Mexico City Site of the Pyramids of the Sun and the Moon, Tenochtitlán was Mexico’s biggest ancient city and the capital of what was probably Mexico’s largest pre-Hispanic empire. Cortés finally arrived on November 8, 1519 to this great city of over 200,000 people. At that time the Valley of Mexico contained perhaps 1.5 million people, making it one of the world’s biggest and densest urban areas. On the 13th of August 1521, a brig, commanded by Captain García Holgín pursued a great canoe, which was carrying Cuahtémoc (the Mexica leader after Moctezuma’s death) and his family who were attempting to reach the shore of the lake. They were captured. After a siege of about three months, the city was totally destroyed, and this ended the dominance of the Mexica and marked the beginning of the Spanish Colonial period. The National Palace (the official location of the Presidential offices), was constructed by Cortés immediately after the conquest was complete, built directly on the site of Moctezuma’s principal Palace.

Day 7 February 26 – Monday – Mexico City B L

8.30am – Check out of our hotel in Puebla and departure
11.15am – Arrival at Teotihuacan
1.15pm – Lunch in Teotihuacan
2.30pm – Depart to La Villa de Guadalupe
3.30pm – Visit Basilica de la Virgen de Guadalupe
5.00pm – Arrival at our hotel in Mexico City

After our early departure our first stop will be at the ancient city of Teotihuacán, one of the largest and most impressive archaeological sites in the Americas. Recently archaeologists completed the excavation of a deep underground tunnel closed for 1,800 years and containing over 75,000 artifacts. During the city’s heyday it was Mesoamerica’s most powerful social and political hub. The structures were built between 100 B.C. and A.D. 250, and accommodated 200,000 people at its height, rivaling its contemporary, Rome. Whatever civilization produced Teotihuacán lasted roughly until the 7th century A.D., but despite its technological complexity left behind no writing system. Around A.D. 750 the city was abandoned and set afire, perhaps in a war with a smaller rival city. The pyramids, citadel, temples, palaces, plazas and paved streets remained deserted and forgotten until the Aztecs arrived in A.D. 1200. We also visit the Sanctuary and Basilica of the Virgin of Guadalupe. Over 20 million people visit her annually and the new Basilica built in the 1970´s holds over 50,000 people who can attend mass every hour on the hour, 24 hours a day. Metropolitan Cathedral of Mexico City

Day 8 February 27 – Tuesday – Mexico City B L

Breakfast buffet is served from 6.00am to 10.00am
9.00am – Meet at the lobby for our walking tour of the city
12.30pm – Lunch
1.45pm – Continue our walking tour
4.00pm – Return to hotel or explore on your own

Our day starts close to our hotel where we begin the walking tour at the National Palace.

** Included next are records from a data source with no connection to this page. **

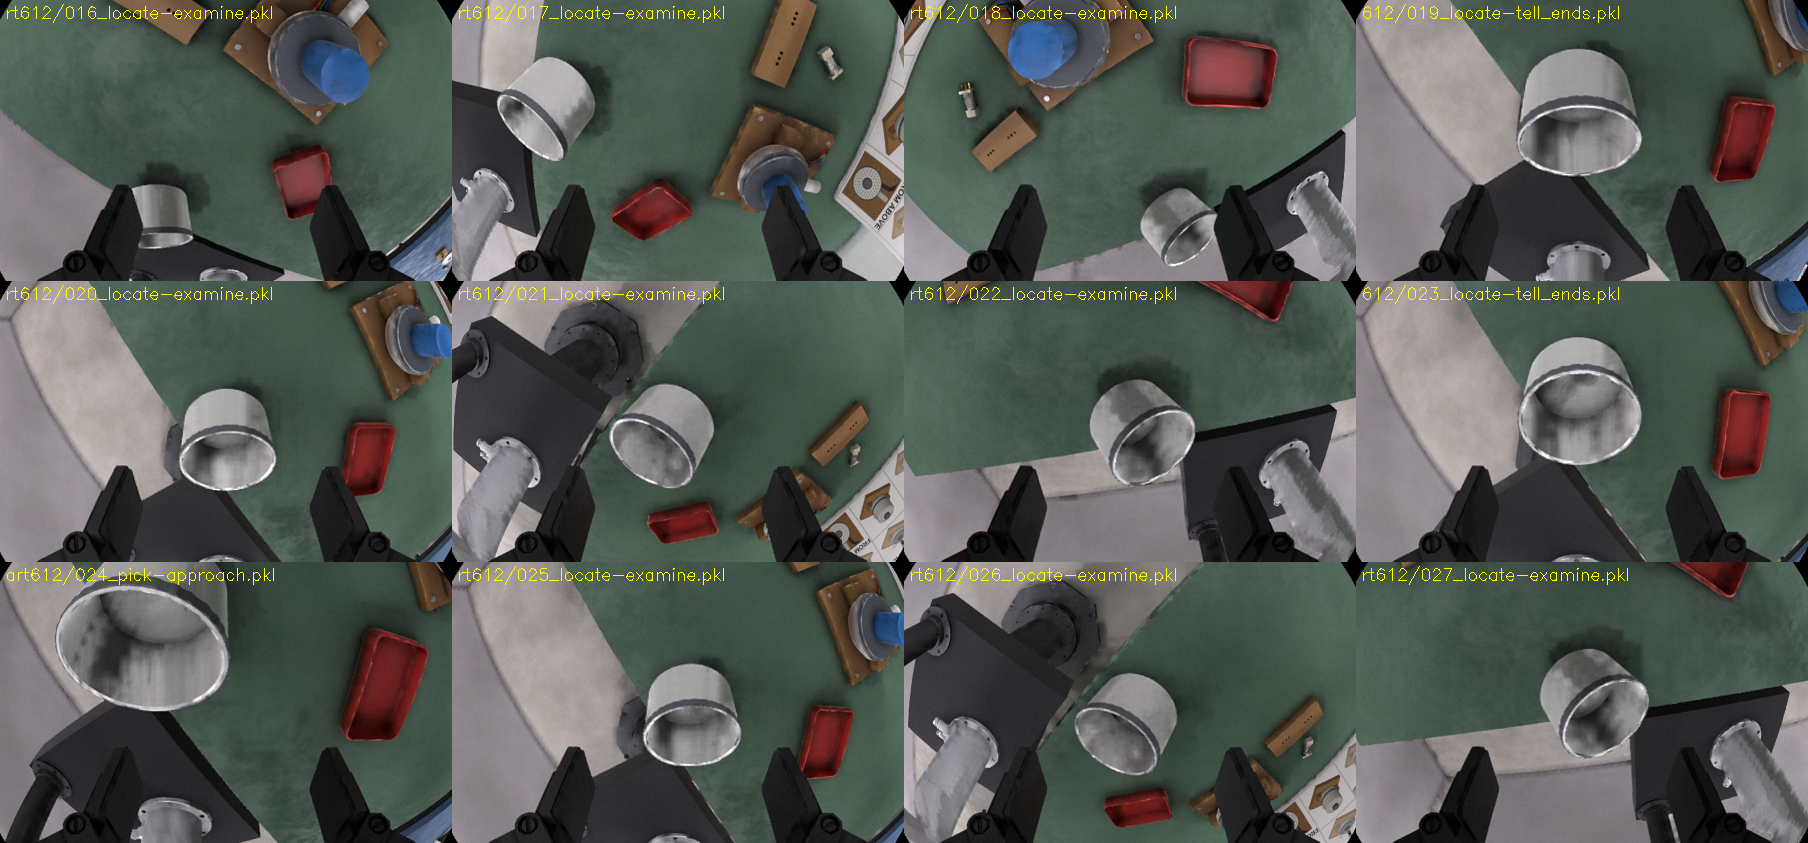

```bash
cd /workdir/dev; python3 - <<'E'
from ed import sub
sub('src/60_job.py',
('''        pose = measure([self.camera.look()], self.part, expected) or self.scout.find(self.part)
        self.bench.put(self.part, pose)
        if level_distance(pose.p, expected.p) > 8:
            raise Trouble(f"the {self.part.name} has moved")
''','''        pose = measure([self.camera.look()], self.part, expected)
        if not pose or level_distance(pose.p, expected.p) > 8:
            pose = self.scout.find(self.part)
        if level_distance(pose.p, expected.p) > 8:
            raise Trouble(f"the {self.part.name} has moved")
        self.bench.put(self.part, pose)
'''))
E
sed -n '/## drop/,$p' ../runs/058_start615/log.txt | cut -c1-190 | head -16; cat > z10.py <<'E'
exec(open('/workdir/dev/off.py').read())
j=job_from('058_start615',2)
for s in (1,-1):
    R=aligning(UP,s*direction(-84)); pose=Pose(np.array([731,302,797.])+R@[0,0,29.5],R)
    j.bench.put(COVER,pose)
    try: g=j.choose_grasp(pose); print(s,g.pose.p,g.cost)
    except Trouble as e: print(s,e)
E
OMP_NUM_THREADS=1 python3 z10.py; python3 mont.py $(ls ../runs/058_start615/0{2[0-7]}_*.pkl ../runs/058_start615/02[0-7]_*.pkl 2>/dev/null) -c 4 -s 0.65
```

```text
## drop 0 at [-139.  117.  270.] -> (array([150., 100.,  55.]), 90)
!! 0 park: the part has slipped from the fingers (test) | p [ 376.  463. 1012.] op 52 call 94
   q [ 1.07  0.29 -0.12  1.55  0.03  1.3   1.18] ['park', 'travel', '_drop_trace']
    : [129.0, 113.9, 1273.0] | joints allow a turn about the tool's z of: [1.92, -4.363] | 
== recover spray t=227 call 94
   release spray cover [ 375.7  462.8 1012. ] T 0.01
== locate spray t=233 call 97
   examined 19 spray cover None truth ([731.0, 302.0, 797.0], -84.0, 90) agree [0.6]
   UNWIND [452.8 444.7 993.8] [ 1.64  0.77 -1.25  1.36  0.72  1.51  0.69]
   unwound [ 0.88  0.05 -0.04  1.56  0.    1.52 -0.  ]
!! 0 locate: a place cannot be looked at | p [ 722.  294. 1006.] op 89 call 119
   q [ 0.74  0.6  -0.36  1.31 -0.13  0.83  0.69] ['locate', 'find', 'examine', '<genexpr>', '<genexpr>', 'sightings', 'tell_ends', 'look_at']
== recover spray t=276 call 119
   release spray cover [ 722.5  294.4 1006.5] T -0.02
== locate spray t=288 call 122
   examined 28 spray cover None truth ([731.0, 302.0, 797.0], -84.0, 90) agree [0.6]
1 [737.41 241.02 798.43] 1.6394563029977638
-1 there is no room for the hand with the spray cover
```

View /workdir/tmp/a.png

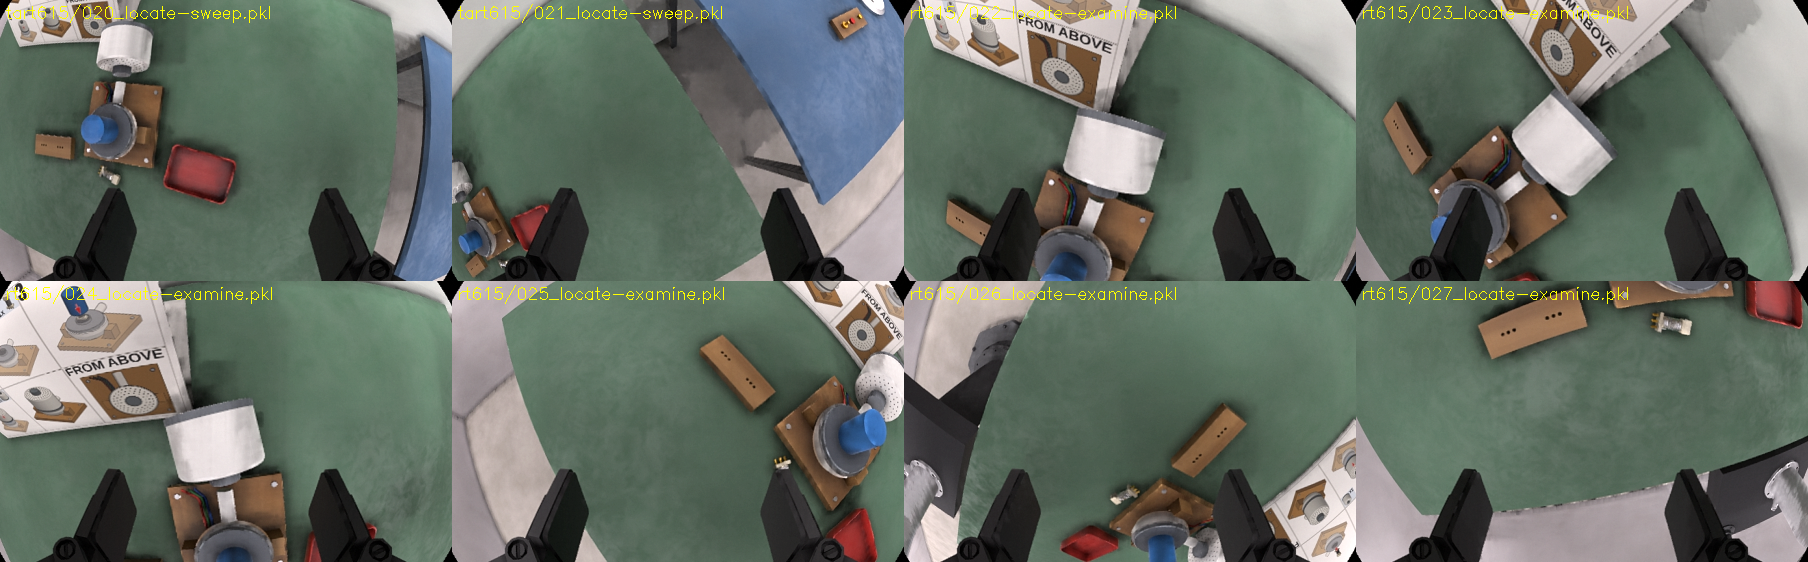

Originally one of Hernán Cortés’s many residences; the palace was built on the site of Aztec Emperor Moctezuma II’s castle and rebuilt in 1628. Here we will see one of Diego Rivera’s best-known murals on the walls above the palace’s central staircase, depicting his vision of Mexico’s history. We continue to the Metropolitan Cathedral, the largest colonial cathedral in the Americas, built partially on the ruins of the Templo Mayor. The Cathedral took 2-1/2 centuries to complete, from 1573 to 1813, and the quantity of artistic detail is almost impossible to fully absorb. The Altar de los Reyes houses a 25-meter-high golden retablo of ornate baroque complexity, and each of the 14 side chapels hold impressive artistic works. Next we will visit the Great Temple of Tenochtitlán. The excavated site of the holiest shrine of the Aztecs, which was razed by the Spanish conquistadors in the 16th century, has been partially reconstructed in the last 30 years. At one time it consisted of a
walled complex of 78 buildings built on different levels, crowned with two tall pyramids. Today the excavated site covers four city blocks and includes an archaeological museum with a display model of the Aztec city and some 7,000 artifacts found at the site.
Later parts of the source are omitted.